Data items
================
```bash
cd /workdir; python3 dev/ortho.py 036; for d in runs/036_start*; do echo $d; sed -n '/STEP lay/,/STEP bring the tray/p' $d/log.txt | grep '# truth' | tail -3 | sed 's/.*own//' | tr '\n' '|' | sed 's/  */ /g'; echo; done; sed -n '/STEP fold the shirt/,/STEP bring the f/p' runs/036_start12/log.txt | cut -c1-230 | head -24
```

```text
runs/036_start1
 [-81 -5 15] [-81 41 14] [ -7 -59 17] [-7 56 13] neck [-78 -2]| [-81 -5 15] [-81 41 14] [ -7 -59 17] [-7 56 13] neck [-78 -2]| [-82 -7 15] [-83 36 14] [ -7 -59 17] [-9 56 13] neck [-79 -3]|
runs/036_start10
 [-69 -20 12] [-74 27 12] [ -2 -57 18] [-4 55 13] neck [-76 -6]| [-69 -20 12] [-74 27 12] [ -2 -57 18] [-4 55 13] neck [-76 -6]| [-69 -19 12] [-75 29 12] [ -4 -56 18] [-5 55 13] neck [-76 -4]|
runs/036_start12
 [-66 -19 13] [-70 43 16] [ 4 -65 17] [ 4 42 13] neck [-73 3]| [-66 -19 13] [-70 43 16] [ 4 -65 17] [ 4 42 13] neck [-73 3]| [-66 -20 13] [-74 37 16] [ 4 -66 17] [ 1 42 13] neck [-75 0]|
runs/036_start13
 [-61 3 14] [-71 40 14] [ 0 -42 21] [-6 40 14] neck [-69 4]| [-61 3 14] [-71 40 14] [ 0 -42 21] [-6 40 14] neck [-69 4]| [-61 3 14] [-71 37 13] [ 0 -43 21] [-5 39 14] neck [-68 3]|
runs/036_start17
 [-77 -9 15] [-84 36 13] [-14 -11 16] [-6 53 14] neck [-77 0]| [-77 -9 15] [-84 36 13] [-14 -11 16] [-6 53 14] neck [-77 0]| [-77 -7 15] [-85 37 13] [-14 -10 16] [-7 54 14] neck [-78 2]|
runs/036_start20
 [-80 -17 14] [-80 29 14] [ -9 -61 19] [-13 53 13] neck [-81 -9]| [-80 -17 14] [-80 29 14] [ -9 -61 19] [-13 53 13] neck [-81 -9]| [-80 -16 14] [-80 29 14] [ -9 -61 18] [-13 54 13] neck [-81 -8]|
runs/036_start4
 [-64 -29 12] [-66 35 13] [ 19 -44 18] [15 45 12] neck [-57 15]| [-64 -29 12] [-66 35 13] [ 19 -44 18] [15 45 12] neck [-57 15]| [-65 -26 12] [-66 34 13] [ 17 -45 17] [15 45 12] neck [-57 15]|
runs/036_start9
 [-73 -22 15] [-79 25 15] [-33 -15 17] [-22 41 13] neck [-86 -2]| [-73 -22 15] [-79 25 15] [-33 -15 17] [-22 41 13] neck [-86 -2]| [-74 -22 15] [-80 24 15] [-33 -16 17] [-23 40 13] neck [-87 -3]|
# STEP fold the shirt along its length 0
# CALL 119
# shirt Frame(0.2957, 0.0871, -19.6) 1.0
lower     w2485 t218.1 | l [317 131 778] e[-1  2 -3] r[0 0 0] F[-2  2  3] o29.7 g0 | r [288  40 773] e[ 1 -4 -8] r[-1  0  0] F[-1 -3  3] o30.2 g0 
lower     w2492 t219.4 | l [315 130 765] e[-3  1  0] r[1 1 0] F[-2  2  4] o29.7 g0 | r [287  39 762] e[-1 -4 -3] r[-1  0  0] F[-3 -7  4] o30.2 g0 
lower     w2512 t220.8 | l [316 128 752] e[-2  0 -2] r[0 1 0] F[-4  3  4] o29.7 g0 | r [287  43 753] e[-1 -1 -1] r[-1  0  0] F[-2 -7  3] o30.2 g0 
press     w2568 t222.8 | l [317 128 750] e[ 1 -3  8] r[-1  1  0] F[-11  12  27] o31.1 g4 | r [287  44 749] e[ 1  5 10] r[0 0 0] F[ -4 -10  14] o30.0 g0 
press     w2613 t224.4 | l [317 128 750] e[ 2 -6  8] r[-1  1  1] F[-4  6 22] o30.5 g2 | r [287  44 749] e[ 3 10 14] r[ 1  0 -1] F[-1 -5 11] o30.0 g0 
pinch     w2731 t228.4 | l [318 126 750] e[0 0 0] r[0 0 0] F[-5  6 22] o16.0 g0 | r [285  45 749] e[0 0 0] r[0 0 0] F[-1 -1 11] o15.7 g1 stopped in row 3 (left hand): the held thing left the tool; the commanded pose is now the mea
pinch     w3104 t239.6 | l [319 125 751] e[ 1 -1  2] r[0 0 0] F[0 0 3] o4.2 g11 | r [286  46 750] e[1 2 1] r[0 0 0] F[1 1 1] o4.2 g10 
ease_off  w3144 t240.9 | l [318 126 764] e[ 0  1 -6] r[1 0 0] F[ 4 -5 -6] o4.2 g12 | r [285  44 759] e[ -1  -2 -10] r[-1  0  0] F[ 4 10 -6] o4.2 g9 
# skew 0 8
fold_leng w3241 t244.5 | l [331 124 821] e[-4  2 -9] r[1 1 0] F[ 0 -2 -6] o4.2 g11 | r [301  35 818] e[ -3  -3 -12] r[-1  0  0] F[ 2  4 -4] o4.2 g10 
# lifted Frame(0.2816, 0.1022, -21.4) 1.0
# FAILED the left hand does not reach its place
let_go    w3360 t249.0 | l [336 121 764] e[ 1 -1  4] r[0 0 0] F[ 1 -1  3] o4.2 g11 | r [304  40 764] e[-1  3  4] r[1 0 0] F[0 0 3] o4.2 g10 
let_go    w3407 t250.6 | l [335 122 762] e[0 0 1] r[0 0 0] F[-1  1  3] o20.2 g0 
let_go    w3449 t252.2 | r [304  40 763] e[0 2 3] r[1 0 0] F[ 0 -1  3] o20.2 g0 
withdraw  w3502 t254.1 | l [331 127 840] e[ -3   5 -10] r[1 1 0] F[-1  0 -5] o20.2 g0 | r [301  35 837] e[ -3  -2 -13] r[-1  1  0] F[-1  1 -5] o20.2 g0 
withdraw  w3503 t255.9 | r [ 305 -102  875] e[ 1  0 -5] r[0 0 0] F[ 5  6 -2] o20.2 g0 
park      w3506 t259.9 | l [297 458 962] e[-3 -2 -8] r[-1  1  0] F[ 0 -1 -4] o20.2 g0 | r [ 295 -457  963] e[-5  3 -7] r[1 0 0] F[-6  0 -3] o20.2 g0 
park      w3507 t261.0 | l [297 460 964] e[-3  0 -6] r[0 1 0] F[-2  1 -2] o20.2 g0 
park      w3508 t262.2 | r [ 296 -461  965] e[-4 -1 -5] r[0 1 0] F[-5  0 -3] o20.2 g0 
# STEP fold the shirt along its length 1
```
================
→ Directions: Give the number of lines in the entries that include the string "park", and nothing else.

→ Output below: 3